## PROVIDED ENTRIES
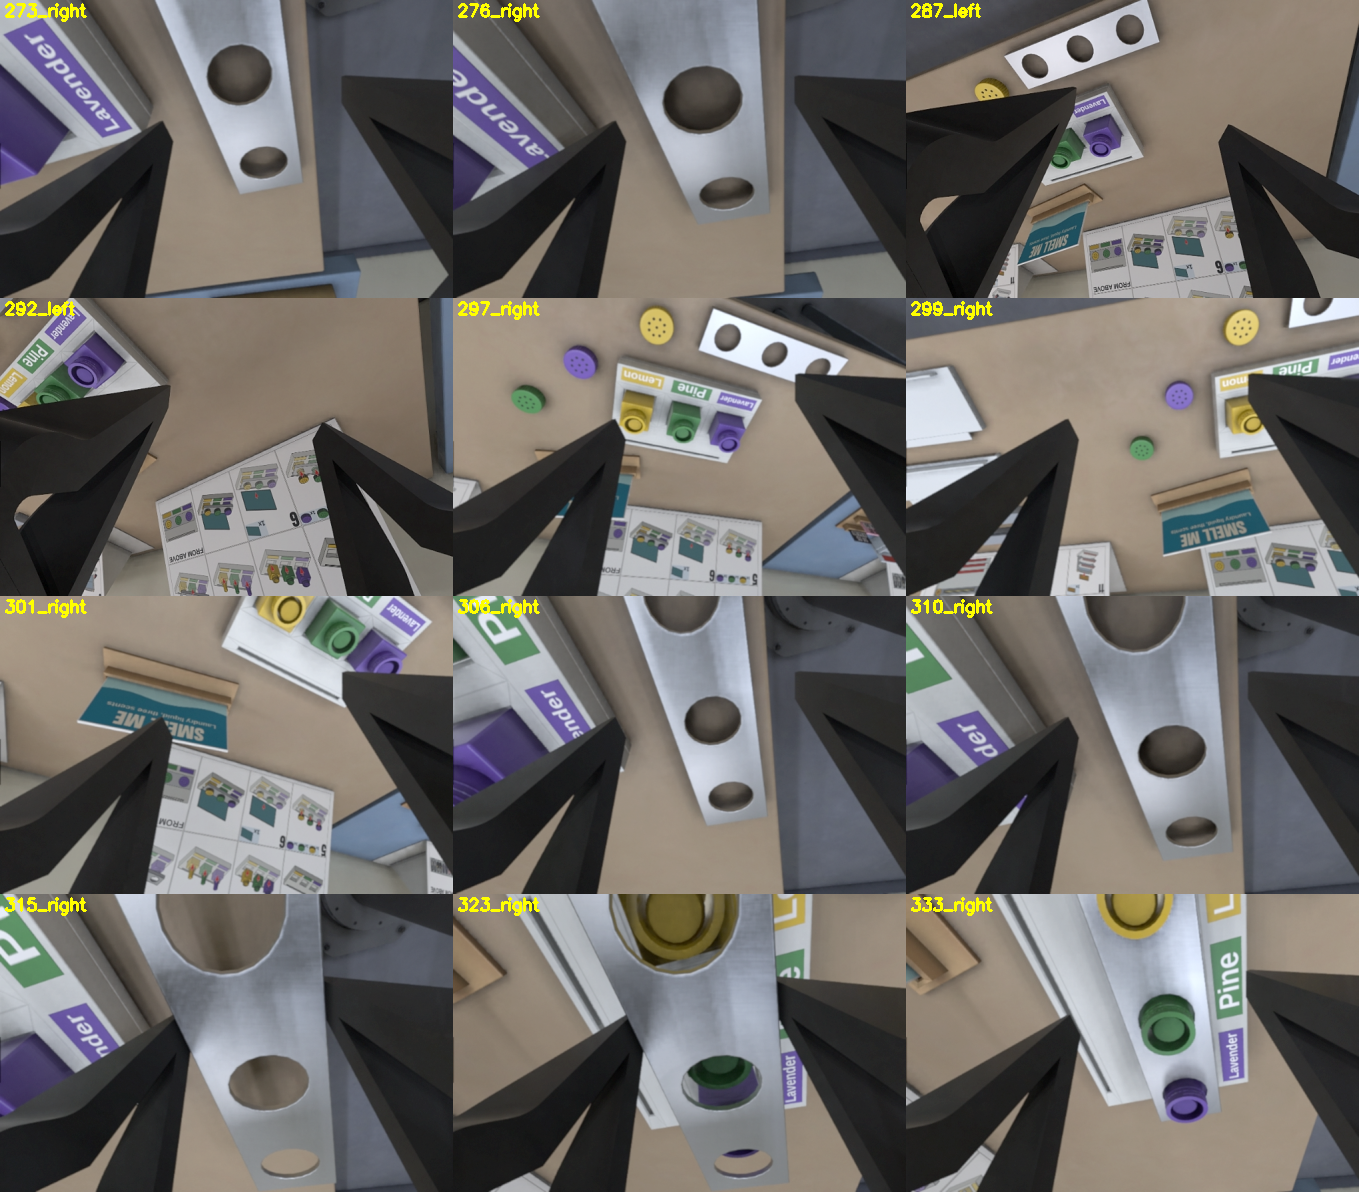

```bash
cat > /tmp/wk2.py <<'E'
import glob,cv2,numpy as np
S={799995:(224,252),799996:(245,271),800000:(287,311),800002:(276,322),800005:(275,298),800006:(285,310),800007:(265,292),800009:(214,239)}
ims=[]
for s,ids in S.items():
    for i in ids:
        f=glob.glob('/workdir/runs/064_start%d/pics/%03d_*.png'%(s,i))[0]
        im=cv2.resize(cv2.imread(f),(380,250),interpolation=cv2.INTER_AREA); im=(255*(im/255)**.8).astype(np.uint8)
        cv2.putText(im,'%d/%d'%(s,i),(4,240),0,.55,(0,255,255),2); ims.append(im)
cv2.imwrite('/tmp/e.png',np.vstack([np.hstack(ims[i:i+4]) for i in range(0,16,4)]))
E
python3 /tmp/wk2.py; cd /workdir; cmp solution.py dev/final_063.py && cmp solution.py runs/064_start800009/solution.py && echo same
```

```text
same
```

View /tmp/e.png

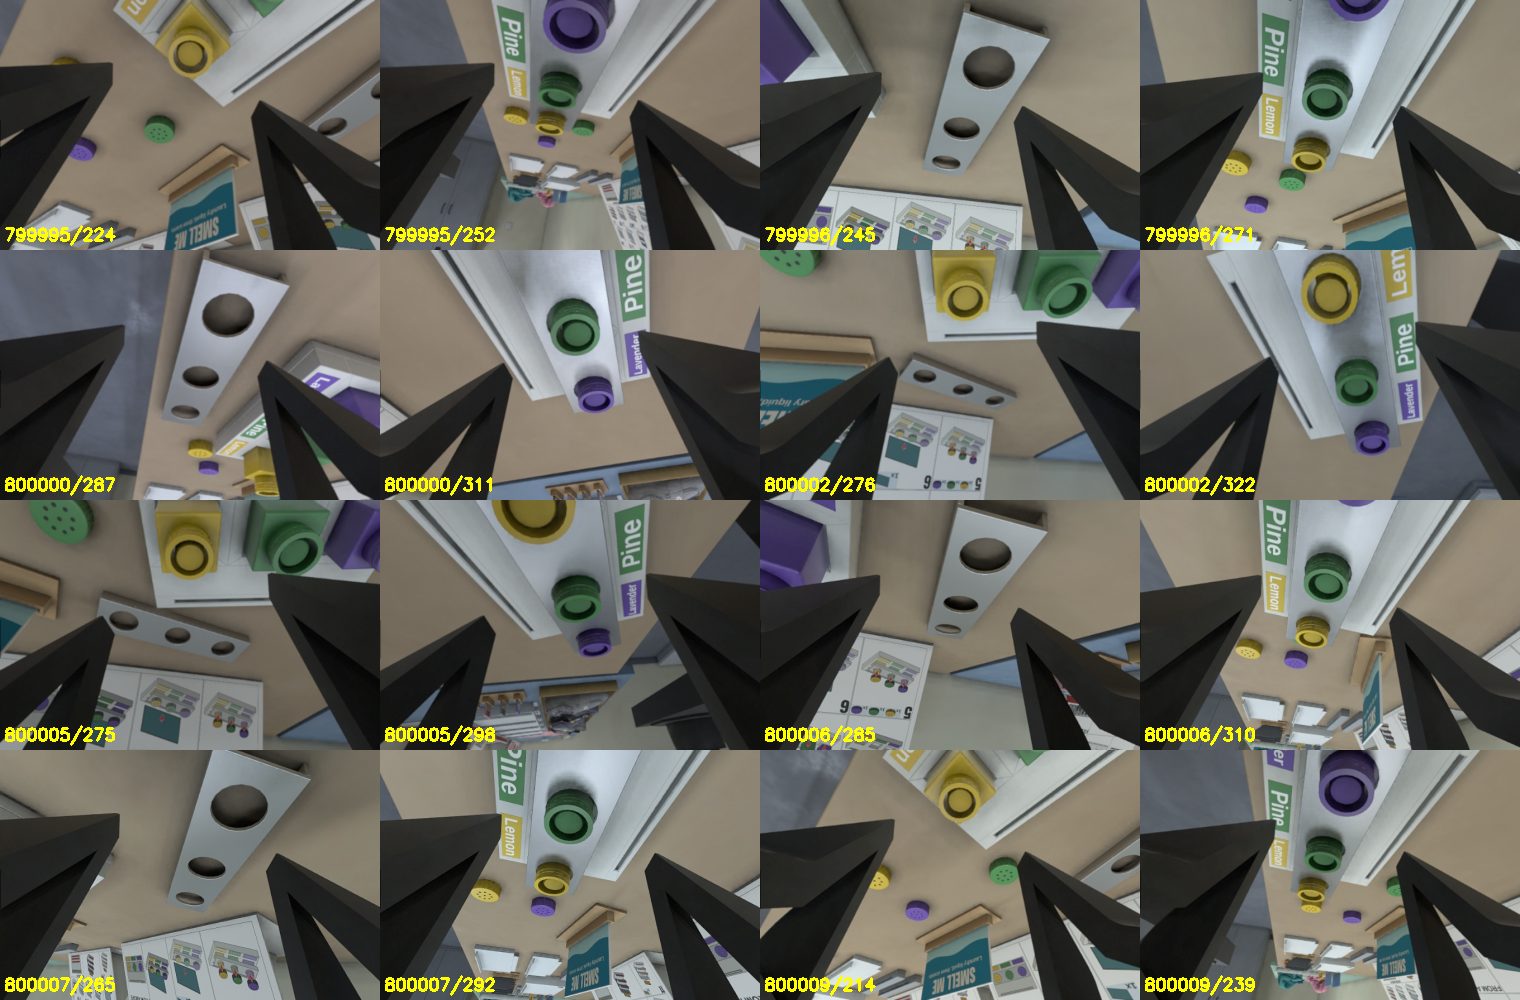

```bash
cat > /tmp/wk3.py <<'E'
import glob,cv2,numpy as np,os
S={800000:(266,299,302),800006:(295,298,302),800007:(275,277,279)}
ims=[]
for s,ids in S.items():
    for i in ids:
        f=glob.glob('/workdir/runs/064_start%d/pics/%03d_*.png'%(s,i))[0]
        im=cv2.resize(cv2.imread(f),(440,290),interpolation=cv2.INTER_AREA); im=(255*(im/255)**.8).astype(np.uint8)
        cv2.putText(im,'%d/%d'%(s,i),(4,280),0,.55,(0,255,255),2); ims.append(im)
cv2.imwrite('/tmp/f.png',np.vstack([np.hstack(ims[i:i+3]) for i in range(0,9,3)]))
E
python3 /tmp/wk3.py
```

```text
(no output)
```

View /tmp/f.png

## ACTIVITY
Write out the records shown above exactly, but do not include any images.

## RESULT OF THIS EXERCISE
```bash
cat > /tmp/wk2.py <<'E'
import glob,cv2,numpy as np
S={799995:(224,252),799996:(245,271),800000:(287,311),800002:(276,322),800005:(275,298),800006:(285,310),800007:(265,292),800009:(214,239)}
ims=[]
for s,ids in S.items():
    for i in ids:
        f=glob.glob('/workdir/runs/064_start%d/pics/%03d_*.png'%(s,i))[0]
        im=cv2.resize(cv2.imread(f),(380,250),interpolation=cv2.INTER_AREA); im=(255*(im/255)**.8).astype(np.uint8)
        cv2.putText(im,'%d/%d'%(s,i),(4,240),0,.55,(0,255,255),2); ims.append(im)
cv2.imwrite('/tmp/e.png',np.vstack([np.hstack(ims[i:i+4]) for i in range(0,16,4)]))
E
python3 /tmp/wk2.py; cd /workdir; cmp solution.py dev/final_063.py && cmp solution.py runs/064_start800009/solution.py && echo same
```

```text
same
```

View /tmp/e.png


```bash
cat > /tmp/wk3.py <<'E'
import glob,cv2,numpy as np,os
S={800000:(266,299,302),800006:(295,298,302),800007:(275,277,279)}
ims=[]
for s,ids in S.items():
    for i in ids:
        f=glob.glob('/workdir/runs/064_start%d/pics/%03d_*.png'%(s,i))[0]
        im=cv2.resize(cv2.imread(f),(440,290),interpolation=cv2.INTER_AREA); im=(255*(im/255)**.8).astype(np.uint8)
        cv2.putText(im,'%d/%d'%(s,i),(4,280),0,.55,(0,255,255),2); ims.append(im)
cv2.imwrite('/tmp/f.png',np.vstack([np.hstack(ims[i:i+3]) for i in range(0,9,3)]))
E
python3 /tmp/wk3.py
```

```text
(no output)
```

View /tmp/f.png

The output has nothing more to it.